NVIDIA’s cuda-oxide: compile Rust GPU kernels straight to PTX

TL;DR: cuda-oxide from NVlabs lets teams write GPU kernels in idiomatic Rust and compile them directly to NVIDIA PTX (the GPU assembly-like language). It preserves CUDA’s SIMT model and device intrinsics while exposing Rust features like generics and pattern matching. Early benchmarks are promising, but the project is experimental, Linux-only, and requires pinned toolchains and LLVM 21+.

Why this matters for ML/AI teams

• Productivity: write custom operators and fused kernels in Rust instead of switching to C++/CUDA.
• CI friendliness: single-source builds under Cargo simplify packaging and deployment for Rust-first stacks.
• Performance potential: tuned kernels show real throughput (example: gemm_sol reached 868 TFLOPS on a B200—about 58% of cuBLAS Speed‑of‑Light).
• Tradeoffs: experimental status, pinned Rust nightly, LLVM and llc dependencies, and NVIDIA-centric output mean extra ops work and vendor lock-in risk.

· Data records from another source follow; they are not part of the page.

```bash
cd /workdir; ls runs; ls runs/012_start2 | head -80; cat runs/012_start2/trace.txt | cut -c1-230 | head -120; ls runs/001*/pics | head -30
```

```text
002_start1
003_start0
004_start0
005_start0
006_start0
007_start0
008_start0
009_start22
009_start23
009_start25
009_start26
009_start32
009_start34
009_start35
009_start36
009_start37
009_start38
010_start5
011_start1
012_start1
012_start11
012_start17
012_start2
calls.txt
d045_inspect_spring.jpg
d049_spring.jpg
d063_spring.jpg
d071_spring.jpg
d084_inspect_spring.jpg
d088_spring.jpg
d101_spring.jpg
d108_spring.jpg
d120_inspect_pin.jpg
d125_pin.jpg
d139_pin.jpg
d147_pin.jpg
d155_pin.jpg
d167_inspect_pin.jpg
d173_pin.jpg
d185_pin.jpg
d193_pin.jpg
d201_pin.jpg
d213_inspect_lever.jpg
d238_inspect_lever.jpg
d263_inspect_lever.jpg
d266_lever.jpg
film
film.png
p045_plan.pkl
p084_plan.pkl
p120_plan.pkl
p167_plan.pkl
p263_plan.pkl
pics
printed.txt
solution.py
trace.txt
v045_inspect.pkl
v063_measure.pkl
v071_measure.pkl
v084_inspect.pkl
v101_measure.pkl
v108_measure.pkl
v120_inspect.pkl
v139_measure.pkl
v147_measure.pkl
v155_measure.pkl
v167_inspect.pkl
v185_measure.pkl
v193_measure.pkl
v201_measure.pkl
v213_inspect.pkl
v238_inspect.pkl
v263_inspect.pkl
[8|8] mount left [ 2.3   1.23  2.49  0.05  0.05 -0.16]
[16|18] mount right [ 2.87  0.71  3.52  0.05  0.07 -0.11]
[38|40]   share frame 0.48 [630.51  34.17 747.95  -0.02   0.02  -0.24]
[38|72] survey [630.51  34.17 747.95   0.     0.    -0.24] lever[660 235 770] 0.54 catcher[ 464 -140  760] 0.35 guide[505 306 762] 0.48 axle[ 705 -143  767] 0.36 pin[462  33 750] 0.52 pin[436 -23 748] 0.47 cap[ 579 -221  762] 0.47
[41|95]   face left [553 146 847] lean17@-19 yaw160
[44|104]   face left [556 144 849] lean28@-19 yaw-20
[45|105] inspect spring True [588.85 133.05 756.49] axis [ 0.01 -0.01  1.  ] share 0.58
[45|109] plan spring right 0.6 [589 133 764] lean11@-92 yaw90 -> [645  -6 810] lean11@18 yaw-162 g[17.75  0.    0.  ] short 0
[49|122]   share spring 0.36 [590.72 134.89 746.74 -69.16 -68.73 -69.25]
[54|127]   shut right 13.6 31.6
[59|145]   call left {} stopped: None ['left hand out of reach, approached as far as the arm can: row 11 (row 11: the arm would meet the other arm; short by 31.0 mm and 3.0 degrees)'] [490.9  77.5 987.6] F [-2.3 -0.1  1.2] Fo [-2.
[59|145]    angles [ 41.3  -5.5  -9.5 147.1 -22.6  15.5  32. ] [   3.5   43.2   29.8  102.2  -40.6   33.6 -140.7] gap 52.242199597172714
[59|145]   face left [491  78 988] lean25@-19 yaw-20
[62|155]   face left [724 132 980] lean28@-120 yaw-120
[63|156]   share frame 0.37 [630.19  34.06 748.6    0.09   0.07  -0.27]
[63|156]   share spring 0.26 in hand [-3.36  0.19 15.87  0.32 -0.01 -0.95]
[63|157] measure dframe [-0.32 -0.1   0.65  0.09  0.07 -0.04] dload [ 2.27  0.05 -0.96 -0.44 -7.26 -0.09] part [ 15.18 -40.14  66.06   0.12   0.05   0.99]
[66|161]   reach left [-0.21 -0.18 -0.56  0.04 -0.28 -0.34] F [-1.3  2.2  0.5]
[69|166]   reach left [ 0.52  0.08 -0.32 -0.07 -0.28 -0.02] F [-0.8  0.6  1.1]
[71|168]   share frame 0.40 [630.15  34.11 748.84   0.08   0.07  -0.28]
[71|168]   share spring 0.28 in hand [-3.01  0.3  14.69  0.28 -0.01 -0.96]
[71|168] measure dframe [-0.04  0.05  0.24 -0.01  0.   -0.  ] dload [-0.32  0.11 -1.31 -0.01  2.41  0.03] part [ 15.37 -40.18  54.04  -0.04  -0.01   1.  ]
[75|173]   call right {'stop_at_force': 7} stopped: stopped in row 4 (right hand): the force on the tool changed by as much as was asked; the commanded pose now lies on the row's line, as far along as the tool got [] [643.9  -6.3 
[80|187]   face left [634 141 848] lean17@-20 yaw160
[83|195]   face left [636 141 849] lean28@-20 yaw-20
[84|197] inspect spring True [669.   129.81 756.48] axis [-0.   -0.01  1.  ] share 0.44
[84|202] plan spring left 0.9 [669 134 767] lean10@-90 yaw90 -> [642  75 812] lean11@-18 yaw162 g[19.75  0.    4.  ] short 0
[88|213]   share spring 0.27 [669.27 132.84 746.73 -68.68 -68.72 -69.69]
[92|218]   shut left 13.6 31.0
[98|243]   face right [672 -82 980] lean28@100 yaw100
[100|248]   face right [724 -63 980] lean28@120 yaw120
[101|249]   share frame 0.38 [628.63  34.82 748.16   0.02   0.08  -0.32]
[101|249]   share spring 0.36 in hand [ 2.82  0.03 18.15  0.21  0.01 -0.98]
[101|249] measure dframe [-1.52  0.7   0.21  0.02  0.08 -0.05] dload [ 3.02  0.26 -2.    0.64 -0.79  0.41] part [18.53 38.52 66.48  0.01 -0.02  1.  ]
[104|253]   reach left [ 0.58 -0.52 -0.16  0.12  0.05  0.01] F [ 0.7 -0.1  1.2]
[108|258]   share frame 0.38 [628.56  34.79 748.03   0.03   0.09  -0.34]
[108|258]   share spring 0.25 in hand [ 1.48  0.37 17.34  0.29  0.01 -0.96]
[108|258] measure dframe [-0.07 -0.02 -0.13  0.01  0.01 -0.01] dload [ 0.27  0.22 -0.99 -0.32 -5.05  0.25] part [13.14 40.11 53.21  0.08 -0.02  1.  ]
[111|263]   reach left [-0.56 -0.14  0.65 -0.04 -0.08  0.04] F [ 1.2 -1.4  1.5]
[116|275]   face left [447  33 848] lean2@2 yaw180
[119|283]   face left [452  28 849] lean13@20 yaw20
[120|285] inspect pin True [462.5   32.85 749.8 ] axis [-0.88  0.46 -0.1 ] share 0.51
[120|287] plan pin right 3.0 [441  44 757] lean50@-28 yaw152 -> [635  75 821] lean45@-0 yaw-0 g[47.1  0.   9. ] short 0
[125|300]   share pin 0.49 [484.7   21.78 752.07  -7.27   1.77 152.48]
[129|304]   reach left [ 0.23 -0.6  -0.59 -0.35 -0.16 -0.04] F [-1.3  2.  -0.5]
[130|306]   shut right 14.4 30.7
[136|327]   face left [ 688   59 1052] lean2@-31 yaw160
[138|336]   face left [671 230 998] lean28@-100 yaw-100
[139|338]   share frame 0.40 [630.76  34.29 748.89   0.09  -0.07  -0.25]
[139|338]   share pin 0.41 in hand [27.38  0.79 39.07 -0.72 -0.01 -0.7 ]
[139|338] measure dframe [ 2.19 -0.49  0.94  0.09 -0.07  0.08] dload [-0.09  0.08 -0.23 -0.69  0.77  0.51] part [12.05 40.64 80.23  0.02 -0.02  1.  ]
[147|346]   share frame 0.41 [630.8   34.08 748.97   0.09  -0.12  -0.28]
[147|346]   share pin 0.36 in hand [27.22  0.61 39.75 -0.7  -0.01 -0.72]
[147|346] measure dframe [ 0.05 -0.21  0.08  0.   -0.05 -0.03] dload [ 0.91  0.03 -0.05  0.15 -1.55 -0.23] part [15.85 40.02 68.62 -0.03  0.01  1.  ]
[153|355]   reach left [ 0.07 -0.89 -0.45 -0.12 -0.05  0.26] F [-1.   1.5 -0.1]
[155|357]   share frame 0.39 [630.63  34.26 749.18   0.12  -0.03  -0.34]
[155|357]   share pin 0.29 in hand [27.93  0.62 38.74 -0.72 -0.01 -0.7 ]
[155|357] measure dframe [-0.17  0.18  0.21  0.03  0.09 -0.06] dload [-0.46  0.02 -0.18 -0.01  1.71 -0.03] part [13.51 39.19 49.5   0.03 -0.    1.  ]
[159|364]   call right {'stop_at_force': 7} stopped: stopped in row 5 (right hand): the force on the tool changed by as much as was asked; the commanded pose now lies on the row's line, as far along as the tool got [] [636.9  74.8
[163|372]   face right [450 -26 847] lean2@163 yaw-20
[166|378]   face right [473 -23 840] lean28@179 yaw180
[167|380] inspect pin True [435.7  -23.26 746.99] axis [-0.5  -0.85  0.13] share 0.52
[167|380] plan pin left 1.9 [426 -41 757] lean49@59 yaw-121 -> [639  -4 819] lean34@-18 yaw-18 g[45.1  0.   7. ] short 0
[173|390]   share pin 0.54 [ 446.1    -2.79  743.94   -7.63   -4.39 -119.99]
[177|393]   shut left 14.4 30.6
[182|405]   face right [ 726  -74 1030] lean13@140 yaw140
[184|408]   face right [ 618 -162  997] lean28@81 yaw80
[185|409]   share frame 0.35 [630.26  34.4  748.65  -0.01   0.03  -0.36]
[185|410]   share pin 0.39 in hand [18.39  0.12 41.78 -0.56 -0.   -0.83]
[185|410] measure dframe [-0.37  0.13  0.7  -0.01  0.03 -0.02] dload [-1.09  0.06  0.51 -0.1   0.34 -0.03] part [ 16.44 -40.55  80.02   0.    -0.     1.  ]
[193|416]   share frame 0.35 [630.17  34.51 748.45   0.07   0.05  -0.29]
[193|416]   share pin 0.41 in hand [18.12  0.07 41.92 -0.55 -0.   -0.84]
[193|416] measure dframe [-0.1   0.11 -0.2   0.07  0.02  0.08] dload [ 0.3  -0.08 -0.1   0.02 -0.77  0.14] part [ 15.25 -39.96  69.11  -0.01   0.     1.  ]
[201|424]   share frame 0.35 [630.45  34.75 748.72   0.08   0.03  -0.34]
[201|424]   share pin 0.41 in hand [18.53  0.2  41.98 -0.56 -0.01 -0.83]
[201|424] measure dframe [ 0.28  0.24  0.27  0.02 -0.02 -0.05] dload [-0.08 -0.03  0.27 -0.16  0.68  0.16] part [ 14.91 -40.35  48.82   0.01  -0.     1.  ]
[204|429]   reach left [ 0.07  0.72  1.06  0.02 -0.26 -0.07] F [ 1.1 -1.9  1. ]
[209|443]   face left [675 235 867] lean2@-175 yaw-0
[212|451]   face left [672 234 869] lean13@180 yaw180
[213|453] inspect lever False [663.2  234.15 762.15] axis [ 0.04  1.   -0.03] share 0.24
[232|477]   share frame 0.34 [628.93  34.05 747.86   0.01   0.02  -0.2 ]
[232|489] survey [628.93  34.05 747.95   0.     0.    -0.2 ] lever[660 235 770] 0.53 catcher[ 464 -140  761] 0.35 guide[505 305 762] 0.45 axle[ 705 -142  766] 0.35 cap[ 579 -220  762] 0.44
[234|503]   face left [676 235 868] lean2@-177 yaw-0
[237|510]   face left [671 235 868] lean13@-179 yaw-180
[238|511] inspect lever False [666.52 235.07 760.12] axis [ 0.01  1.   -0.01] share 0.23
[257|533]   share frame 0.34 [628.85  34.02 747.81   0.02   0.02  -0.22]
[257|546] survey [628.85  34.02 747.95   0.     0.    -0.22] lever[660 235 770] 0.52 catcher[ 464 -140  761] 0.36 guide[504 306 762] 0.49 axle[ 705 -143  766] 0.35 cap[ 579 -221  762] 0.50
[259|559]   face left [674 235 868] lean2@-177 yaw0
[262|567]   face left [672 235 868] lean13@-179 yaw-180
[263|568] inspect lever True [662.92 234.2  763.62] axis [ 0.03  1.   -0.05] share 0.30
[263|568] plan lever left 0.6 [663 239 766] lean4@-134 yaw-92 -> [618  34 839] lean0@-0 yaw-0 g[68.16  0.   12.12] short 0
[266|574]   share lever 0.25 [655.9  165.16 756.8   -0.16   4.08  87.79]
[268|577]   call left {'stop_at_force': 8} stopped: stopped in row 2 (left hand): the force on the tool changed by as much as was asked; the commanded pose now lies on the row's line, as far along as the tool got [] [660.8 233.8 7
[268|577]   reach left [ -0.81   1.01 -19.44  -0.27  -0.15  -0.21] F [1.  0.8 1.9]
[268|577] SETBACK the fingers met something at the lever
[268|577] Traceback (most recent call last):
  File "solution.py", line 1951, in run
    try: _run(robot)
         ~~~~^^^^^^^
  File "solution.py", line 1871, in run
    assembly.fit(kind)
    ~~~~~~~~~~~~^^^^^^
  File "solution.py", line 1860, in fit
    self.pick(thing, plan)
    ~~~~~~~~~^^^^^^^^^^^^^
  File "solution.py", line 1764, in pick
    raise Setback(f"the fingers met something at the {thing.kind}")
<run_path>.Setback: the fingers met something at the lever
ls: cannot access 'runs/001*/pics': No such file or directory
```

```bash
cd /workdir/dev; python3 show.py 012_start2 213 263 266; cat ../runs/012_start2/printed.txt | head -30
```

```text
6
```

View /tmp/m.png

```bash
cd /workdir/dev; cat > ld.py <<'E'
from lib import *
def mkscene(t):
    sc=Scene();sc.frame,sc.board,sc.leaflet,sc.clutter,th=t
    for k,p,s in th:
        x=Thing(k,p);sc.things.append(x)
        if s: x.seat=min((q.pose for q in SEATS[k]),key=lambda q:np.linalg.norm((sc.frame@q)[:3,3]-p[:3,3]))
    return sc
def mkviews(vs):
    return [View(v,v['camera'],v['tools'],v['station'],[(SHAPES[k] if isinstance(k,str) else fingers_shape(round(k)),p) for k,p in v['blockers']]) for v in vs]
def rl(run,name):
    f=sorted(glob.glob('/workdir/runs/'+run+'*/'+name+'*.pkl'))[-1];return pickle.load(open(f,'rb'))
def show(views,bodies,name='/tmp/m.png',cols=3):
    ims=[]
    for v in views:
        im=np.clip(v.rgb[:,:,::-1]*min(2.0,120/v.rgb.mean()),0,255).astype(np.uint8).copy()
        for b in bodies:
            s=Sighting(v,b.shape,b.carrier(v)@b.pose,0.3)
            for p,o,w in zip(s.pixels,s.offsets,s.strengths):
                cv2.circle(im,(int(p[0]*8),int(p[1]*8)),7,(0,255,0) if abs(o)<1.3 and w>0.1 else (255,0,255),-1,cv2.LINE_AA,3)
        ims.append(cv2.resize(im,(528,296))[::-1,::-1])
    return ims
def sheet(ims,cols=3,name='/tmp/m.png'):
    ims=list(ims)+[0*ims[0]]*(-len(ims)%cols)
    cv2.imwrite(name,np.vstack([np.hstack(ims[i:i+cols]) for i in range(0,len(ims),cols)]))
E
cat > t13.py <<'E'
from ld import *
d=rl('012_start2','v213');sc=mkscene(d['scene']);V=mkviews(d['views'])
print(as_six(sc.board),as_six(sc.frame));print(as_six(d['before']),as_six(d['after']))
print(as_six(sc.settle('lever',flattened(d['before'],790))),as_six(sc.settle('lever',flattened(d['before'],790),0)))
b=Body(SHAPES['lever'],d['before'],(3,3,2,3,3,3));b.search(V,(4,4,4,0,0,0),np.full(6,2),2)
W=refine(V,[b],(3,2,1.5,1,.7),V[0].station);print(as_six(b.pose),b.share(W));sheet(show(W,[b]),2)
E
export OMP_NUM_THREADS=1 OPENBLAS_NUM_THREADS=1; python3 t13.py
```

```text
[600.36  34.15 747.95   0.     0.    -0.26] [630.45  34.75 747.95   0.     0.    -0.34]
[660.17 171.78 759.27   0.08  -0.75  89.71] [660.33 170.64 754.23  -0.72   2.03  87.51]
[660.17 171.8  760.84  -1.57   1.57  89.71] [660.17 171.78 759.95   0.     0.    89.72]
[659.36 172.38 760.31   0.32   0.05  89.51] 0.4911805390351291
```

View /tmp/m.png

What cuda-oxide actually is

cuda-oxide is an experimental rustc codegen backend from NVlabs that compiles Rust device functions directly into NVIDIA PTX. A few quick definitions up front:

• PTX — NVIDIA’s low-level GPU assembly-like language (device code format).
• NVPTX / llc — LLVM’s backend for producing NVPTX/PTX assembly; llc is the tool cuda-oxide uses to emit PTX.
• MIR — Rust’s Mid-level Intermediate Representation used inside rustc; cuda-oxide reads Stable MIR.
• MLIR — a modular IR ecosystem; cuda-oxide creates a Rust-native MLIR-like IR called Pliron.
• SIMT — Single Instruction, Multiple Threads, the CUDA execution model.
• TMA — Tensor Memory Accelerator features for tensor cores.
• GEMM — General Matrix Multiply, often used as a performance benchmark for BLAS/cuBLAS.

NVlabs frames the effort as “bringing CUDA into Rust”—expressing CUDA’s SIMT model, device intrinsics, and kernel semantics natively in Rust rather than forcing Rust to mimic CUDA’s model.

How the pipeline works (high level)

Think of Pliron as a local dialect sitting between Rust and LLVM: it keeps Rust semantics intact while speaking enough LLVM to let the standard toolchain finish the job.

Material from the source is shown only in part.